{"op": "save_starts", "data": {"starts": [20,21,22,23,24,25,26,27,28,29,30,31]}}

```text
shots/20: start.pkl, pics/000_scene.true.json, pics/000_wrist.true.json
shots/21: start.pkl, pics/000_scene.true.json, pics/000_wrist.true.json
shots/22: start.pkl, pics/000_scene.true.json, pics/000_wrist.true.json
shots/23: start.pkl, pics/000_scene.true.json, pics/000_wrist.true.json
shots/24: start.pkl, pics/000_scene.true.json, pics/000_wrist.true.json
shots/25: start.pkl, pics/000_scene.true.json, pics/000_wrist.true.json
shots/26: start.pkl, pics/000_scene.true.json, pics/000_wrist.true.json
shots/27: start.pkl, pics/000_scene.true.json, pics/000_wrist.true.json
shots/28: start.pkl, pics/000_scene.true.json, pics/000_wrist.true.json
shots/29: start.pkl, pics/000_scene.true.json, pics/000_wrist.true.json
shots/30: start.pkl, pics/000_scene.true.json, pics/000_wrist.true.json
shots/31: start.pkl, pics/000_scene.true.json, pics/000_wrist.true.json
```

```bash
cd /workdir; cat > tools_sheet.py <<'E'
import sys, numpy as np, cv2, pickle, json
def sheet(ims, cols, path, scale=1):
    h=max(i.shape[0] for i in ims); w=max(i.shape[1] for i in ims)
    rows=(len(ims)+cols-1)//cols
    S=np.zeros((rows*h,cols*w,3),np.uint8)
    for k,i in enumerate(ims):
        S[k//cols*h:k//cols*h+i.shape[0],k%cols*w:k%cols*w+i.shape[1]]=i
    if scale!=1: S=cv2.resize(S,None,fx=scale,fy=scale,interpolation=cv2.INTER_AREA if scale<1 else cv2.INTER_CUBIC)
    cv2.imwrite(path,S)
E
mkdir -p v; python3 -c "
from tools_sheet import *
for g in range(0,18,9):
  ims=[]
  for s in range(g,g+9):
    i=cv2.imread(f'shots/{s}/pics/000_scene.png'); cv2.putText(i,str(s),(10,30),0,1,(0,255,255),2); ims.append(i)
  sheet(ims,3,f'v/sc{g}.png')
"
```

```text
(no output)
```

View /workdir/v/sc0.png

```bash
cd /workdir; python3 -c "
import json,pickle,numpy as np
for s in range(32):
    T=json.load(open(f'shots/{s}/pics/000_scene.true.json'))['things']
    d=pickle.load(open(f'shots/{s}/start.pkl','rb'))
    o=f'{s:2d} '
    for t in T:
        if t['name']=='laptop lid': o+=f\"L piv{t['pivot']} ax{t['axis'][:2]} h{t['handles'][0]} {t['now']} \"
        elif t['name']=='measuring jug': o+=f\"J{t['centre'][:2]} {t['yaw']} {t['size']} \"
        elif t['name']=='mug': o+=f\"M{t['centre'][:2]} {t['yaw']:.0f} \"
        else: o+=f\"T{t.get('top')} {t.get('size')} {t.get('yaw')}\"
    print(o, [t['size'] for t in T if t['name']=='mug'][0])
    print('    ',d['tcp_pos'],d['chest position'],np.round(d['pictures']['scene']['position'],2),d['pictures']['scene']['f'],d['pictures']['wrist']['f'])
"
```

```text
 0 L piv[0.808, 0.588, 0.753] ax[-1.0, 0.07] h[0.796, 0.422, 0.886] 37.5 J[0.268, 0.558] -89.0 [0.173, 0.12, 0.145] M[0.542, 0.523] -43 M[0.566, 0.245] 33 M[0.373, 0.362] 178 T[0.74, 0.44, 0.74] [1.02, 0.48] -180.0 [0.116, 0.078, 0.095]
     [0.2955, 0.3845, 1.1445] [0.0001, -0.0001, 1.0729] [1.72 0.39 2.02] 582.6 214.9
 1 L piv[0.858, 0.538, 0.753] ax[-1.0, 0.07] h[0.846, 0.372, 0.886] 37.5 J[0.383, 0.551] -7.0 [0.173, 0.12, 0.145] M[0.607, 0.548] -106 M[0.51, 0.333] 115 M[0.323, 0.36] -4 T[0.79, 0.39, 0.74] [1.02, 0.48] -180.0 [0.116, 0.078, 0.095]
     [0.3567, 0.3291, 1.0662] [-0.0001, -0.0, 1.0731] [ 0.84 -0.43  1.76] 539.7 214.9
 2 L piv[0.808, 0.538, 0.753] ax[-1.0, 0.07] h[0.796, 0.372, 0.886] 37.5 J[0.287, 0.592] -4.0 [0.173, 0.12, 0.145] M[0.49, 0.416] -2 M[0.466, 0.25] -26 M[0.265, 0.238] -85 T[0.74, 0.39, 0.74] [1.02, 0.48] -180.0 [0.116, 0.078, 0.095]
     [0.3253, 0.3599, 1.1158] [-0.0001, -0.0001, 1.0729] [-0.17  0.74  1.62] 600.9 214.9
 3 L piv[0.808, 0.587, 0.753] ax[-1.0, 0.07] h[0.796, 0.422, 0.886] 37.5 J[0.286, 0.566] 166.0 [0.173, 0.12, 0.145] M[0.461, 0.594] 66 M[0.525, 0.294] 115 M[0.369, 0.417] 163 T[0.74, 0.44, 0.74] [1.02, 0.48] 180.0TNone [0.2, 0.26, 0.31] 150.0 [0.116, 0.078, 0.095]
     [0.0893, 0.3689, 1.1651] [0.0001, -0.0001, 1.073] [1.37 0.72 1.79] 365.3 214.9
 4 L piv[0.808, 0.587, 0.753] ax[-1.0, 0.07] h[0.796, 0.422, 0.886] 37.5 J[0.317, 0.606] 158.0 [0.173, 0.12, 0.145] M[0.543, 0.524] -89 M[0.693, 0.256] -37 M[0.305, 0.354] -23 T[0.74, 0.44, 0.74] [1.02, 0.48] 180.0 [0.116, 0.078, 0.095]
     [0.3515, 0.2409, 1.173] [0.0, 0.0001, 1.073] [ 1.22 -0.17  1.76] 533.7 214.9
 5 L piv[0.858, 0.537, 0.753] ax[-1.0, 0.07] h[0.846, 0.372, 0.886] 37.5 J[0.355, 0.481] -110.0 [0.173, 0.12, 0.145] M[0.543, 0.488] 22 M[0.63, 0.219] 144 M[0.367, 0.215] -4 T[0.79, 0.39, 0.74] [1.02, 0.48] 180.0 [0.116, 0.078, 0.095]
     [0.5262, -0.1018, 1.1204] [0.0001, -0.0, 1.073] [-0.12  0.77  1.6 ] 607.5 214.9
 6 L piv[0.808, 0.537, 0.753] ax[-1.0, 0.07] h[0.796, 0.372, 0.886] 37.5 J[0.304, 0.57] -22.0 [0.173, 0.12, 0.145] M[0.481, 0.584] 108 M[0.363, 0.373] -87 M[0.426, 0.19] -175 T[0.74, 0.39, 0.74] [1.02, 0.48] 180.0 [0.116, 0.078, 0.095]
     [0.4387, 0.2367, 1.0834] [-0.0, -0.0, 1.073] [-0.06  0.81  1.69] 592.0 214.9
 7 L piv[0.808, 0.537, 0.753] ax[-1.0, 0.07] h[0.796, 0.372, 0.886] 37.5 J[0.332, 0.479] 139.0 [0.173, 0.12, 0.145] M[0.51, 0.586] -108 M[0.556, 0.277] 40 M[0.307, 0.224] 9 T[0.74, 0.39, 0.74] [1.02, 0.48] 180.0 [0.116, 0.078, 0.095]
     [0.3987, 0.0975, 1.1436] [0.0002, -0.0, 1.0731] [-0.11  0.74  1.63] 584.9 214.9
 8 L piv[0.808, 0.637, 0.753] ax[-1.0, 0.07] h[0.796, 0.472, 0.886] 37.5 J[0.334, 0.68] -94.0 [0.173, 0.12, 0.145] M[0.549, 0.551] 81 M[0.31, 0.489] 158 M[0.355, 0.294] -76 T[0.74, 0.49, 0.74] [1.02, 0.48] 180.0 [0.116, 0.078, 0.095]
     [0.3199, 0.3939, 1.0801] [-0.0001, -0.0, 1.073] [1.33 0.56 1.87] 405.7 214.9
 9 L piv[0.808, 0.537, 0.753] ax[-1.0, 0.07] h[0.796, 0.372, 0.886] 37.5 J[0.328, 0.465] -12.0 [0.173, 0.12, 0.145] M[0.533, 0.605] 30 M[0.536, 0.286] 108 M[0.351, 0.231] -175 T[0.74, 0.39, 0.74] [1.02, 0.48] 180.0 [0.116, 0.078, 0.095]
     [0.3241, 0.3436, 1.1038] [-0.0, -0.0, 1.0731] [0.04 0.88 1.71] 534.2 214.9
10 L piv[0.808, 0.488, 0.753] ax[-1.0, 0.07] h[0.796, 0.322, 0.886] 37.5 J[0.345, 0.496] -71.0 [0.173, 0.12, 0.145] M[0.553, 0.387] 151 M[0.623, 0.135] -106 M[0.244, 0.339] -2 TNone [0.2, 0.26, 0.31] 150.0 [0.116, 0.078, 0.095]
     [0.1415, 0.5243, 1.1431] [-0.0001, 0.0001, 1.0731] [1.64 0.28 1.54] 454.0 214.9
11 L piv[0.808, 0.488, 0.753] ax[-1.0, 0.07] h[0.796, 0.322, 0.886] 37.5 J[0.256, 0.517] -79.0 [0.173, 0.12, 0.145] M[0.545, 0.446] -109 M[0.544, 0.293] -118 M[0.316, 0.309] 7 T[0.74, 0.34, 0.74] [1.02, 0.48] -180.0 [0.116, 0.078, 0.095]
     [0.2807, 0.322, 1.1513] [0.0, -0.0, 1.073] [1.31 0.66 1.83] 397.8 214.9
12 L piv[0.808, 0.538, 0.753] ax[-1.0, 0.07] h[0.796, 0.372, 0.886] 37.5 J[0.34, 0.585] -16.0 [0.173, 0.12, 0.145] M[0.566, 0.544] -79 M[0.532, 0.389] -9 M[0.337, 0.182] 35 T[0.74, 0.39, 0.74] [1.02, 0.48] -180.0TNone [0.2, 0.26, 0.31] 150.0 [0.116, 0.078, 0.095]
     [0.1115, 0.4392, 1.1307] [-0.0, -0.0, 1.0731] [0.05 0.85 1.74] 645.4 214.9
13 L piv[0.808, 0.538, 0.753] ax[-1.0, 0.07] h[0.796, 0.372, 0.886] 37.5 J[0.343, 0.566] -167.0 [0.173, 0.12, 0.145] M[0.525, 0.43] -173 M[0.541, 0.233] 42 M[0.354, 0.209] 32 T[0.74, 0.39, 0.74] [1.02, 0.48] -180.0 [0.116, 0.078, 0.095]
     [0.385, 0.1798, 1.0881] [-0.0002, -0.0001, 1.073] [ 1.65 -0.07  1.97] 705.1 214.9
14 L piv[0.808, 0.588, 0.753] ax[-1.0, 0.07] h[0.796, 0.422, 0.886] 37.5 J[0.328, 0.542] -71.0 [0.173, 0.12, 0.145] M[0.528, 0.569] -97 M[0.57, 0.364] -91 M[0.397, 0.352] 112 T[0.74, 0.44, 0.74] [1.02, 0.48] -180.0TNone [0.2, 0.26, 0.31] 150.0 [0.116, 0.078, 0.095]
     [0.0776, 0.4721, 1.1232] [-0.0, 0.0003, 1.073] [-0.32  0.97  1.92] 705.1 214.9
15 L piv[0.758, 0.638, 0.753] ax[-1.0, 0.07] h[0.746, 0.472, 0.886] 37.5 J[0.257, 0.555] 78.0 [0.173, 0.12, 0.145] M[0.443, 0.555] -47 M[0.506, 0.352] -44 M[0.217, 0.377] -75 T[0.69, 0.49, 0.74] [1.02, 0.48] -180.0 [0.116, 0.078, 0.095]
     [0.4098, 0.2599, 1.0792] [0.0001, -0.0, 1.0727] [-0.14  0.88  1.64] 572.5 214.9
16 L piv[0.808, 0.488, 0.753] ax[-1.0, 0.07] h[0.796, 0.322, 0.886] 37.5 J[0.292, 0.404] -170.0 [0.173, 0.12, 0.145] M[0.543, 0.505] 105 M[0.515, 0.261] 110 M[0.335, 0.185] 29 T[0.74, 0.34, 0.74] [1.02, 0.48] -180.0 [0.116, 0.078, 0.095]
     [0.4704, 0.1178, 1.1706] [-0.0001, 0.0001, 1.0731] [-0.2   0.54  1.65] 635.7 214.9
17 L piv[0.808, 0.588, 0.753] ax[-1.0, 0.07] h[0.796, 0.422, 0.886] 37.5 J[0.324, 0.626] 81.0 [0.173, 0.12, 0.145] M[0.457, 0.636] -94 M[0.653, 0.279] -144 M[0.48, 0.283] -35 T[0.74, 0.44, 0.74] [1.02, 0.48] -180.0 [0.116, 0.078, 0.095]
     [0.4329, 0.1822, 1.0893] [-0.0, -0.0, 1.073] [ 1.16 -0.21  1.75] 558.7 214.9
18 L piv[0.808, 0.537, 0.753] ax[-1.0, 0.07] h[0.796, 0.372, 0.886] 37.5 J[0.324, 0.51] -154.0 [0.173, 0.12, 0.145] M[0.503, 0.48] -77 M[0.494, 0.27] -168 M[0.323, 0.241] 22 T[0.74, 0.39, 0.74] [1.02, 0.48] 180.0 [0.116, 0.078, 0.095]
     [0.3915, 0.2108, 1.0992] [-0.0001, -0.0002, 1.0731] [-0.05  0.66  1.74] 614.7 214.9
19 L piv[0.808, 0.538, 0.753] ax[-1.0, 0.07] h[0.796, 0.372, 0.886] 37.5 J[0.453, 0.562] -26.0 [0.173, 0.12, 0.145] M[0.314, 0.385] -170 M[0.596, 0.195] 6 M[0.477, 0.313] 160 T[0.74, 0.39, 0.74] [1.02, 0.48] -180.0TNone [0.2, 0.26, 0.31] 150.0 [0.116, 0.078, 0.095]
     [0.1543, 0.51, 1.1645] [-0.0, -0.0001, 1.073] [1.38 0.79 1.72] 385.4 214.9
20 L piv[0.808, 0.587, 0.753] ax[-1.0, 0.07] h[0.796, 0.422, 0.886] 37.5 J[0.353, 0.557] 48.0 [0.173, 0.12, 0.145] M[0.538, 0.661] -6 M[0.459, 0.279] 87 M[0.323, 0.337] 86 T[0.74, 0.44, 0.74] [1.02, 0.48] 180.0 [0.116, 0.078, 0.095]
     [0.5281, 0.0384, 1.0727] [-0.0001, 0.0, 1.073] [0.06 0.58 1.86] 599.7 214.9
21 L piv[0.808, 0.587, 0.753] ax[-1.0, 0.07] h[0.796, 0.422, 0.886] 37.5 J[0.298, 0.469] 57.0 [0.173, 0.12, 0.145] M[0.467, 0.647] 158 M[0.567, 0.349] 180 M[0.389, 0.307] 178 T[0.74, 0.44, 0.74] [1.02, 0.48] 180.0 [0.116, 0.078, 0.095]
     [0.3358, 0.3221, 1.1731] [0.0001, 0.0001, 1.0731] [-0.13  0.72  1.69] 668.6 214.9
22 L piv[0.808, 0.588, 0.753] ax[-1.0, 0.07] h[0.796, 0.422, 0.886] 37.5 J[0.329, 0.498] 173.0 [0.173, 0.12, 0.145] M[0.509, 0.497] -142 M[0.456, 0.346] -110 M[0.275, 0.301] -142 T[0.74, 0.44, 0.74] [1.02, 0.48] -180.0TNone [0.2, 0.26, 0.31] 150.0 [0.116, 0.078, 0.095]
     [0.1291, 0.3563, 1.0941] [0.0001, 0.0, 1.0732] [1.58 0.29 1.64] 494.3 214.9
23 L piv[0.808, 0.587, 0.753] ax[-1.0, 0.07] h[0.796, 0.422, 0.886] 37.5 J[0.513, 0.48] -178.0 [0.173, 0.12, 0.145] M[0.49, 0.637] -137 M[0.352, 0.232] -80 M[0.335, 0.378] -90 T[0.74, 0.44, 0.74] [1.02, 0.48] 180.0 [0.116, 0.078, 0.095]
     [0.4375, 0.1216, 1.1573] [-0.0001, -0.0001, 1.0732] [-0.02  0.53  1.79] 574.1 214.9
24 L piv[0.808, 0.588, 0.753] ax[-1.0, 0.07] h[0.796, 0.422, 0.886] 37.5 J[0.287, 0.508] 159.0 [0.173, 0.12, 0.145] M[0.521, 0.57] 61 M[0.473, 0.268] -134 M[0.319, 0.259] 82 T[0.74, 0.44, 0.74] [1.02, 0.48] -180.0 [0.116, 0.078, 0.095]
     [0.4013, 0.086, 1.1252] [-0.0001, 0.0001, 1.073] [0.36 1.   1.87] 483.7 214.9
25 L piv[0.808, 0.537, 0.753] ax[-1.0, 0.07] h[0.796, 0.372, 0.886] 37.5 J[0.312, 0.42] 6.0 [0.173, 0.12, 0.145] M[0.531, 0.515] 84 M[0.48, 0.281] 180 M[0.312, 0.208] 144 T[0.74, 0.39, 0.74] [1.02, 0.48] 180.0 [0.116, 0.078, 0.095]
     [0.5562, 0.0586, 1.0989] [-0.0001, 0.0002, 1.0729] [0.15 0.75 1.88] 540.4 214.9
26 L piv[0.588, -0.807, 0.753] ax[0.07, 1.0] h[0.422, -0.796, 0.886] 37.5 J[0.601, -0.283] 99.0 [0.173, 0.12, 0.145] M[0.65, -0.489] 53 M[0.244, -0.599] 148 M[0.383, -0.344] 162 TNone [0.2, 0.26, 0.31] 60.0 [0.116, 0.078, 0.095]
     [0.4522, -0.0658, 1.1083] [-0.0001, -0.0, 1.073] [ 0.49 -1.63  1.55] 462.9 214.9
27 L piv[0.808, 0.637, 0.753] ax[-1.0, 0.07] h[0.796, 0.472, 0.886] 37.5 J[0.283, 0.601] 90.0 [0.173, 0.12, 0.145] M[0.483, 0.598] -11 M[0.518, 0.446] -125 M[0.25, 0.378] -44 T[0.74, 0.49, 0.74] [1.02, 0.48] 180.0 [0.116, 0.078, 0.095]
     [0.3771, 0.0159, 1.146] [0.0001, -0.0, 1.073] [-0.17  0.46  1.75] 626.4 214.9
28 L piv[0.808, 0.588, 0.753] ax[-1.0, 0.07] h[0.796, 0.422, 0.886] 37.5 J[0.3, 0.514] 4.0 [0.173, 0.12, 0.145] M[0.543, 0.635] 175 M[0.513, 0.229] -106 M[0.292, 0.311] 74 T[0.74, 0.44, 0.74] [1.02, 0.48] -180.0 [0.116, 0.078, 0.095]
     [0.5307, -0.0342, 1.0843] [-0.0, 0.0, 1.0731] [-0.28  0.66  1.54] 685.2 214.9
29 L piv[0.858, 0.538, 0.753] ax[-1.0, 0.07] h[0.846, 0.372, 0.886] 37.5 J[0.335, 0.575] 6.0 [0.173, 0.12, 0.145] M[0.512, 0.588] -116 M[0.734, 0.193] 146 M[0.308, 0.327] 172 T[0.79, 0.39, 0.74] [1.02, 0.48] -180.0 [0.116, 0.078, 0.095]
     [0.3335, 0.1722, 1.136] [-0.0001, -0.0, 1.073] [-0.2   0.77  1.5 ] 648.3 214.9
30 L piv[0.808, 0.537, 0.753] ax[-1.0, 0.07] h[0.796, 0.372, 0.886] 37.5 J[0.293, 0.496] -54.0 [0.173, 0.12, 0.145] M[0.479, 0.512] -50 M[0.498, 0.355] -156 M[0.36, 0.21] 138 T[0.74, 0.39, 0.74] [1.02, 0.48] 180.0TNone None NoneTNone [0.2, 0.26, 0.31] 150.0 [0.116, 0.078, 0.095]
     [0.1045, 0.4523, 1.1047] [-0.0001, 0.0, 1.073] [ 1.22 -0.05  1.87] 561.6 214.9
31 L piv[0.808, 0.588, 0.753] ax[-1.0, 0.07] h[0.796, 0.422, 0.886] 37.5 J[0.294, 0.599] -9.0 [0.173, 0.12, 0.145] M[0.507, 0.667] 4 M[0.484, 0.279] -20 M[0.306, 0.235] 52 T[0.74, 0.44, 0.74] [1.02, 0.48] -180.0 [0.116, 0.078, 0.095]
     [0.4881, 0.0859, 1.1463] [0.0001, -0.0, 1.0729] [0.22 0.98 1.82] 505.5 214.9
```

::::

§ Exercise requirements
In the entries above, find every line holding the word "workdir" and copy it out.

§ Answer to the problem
cd /workdir; cat > tools_sheet.py <<'E'
View /workdir/v/sc0.png
cd /workdir; python3 -c "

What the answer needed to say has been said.